E allora, dicevamo ieri, presentando L’arte sulla Guerra, a Vas: potranno mai terroristi assassini ammazzare la Civiltà? Non scherziamo: questi poveretti sanguinari non possono nulla, IN REALTA’ (questo loro ignobile abominio non è la realtà, è, a monte di ogni ragionamento politico, l’inaccettabile negazione dell’essere e della vita). Il sangue che si versa oggi è tanto e prezioso, tutti noi siamo feriti e furenti, ma nessun disperato assassino potrà spegnere e negare l’Uomo e la Civiltà, che si manifestano nelle Letterature (presenza, pensiero, attenzione, azione, qualità).
E qui d’altro canto nessuno è ingenuo, e non stiamo dicendo che Dante e Joyce, levandosi dalla tombe, potran sconfiggere l’Isis, coi coltelli. E diciamo però che Joyce e Beckett son l’Uomo e l’Essere, mentre l’Isis è l’abiezione ed il nulla, che provano a rifulgere, delle proprie cupe fiamme spente.
Il terrorista non è un guerriero: è un vigliacco, e noi non lo accettiamo, e nessuna può dirci che gli errori e le colpe e le seti dei poteri debbano giustificare l’abiezione nell’uomo: essa non va accettata mai, punto e basta (e non c’è il tempo più per la psicoterapia dell’assassino).
Il guerriero, invece, è l’artista. Che prova a non perdersi, pensa ed agisce con forza, crede nell’impegno, e, impugnando le proprie ansie, come i dubbi e le gioie, cerca una verità, ed in ciò ama, ed edifica, con le parole ardenti, le Letterature universali.
L’artista fa sempre la guerra: alla stupidità, alla banalità (anche a quella del male: o a quella no?), alle chiusure, alle ottusità, quotidiane o straordinarie.
E noi pure, facciamo ogni giorno la guerra: ancora, la guerra alle stupidità, alle inerzie, alle parole e agli Spazi deboli e morti, all’uomo stesso, quando egli che non sa essere essenziale, in ciò rinunciando a se stesso, e cercar se stesso.
E’ per questo motivo che Dolomiti Contemporanee riapre le fabbriche o i grandi siti inerti e dati per morti. Per dichiarare che la vita è sempre possibile, e che però essa non corrisponde ad una fisiologia automatica: è necessario perseguirla, inseguirla, dichiararla, ripristinarla, farla.

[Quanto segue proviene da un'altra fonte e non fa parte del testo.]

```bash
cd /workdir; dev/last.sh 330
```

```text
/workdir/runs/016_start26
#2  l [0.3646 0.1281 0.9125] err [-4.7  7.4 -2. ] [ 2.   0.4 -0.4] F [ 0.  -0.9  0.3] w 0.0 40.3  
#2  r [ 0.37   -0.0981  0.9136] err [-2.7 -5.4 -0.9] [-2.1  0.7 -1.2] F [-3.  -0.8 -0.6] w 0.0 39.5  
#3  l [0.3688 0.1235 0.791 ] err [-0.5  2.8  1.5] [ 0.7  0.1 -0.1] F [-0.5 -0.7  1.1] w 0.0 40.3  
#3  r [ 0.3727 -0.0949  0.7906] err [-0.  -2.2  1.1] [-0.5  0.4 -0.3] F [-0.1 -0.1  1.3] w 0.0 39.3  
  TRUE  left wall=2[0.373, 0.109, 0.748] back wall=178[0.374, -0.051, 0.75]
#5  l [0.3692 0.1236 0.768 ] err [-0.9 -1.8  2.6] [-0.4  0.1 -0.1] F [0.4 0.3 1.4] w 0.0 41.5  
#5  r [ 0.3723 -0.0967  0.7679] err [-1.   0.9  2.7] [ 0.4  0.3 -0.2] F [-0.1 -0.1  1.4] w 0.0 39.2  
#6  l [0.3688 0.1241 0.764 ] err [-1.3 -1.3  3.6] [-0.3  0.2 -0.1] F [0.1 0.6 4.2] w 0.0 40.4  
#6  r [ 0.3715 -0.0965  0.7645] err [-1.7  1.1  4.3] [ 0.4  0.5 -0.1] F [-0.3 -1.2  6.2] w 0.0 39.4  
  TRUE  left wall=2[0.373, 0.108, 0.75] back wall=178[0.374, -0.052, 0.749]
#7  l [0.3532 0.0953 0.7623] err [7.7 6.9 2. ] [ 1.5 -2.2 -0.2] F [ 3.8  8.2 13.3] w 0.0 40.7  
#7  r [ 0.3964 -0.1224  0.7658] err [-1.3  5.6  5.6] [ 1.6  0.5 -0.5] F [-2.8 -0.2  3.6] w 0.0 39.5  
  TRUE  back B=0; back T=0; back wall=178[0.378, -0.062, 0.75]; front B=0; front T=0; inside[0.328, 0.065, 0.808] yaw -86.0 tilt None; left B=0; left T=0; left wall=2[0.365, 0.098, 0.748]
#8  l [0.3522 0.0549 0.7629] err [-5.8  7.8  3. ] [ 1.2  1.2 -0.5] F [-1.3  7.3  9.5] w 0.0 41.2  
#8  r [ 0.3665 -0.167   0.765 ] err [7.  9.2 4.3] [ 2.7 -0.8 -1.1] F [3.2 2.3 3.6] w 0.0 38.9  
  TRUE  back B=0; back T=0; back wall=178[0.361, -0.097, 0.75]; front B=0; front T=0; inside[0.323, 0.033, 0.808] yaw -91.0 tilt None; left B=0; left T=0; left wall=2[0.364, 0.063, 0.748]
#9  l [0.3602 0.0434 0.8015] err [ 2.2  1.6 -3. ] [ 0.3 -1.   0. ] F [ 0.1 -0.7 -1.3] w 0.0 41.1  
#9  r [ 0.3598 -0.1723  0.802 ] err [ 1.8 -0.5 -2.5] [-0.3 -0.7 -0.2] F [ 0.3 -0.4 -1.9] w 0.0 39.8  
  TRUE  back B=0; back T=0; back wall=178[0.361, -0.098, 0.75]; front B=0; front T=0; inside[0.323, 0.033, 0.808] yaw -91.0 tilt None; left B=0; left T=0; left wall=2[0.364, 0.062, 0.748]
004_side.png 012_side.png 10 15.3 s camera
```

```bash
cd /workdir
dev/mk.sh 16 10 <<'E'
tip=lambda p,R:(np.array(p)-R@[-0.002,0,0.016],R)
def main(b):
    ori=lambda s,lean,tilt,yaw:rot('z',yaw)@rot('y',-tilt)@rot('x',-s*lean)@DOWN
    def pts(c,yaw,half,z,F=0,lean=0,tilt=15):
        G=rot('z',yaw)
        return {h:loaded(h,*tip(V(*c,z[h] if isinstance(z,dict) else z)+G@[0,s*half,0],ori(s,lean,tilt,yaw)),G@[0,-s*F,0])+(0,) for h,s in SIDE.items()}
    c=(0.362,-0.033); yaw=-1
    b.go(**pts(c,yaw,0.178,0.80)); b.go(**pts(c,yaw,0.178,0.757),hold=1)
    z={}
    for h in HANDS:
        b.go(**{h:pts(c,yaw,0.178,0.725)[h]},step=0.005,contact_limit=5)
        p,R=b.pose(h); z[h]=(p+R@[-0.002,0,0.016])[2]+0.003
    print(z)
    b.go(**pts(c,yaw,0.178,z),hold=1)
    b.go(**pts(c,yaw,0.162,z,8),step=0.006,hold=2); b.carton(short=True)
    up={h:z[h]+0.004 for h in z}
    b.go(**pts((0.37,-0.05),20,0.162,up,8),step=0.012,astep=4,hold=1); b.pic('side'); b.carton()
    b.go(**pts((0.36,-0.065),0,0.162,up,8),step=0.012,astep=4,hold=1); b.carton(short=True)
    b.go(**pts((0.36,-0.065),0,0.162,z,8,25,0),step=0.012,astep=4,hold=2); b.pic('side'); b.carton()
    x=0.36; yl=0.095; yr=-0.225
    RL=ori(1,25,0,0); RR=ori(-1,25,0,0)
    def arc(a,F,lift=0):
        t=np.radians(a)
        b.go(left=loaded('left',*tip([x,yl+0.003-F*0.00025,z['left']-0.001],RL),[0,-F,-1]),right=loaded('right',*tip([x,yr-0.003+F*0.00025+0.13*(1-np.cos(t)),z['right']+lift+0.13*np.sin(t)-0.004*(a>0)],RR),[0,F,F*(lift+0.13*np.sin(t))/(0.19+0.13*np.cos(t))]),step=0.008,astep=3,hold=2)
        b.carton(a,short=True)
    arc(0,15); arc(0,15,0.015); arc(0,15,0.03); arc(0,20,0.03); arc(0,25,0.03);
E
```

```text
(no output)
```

Ecco perché, da tre anni, lavoriamo nell’area del Vajont, nel Nuovo Spazio di Casso, che è un dispositivo di emanazione dei Paesaggi vivi dell’Uomo, che si rifiuta di intendere le logiche della tragedia, della chiusura, della tumulazione del senso, del lutto, e riapre sempre e continuamente la scena: pensando, credendo. Dicendo, ed agendo.

Se gli dei alle volte (periodicamente) sono morti (o evasi, o fan dei test, o siamo orbi), l’uomo invece è vivo, che lo voglia (che lo sappia) o no, e, come dice holderlin, può egli sondar l’abisso (o surfarci sopra, penserà il verde). Se la povertà ignobile (dello spirito) è venuta (è tornata), ed è qui ora di nuovo e cruda, ecco che ancora c’è pur l’uomo, che può farla (la fa) e disfarla. Ma per disfarla, la povertà dello spirito, di quali uomini c’è bisogno? Abbiamo risposto già, chiarendo cos’è letteratura. Wozu dichter? Perchè i poeti, nel tempo della povertà.

Gianluca D’Incà Levis, 15 novembre 2015.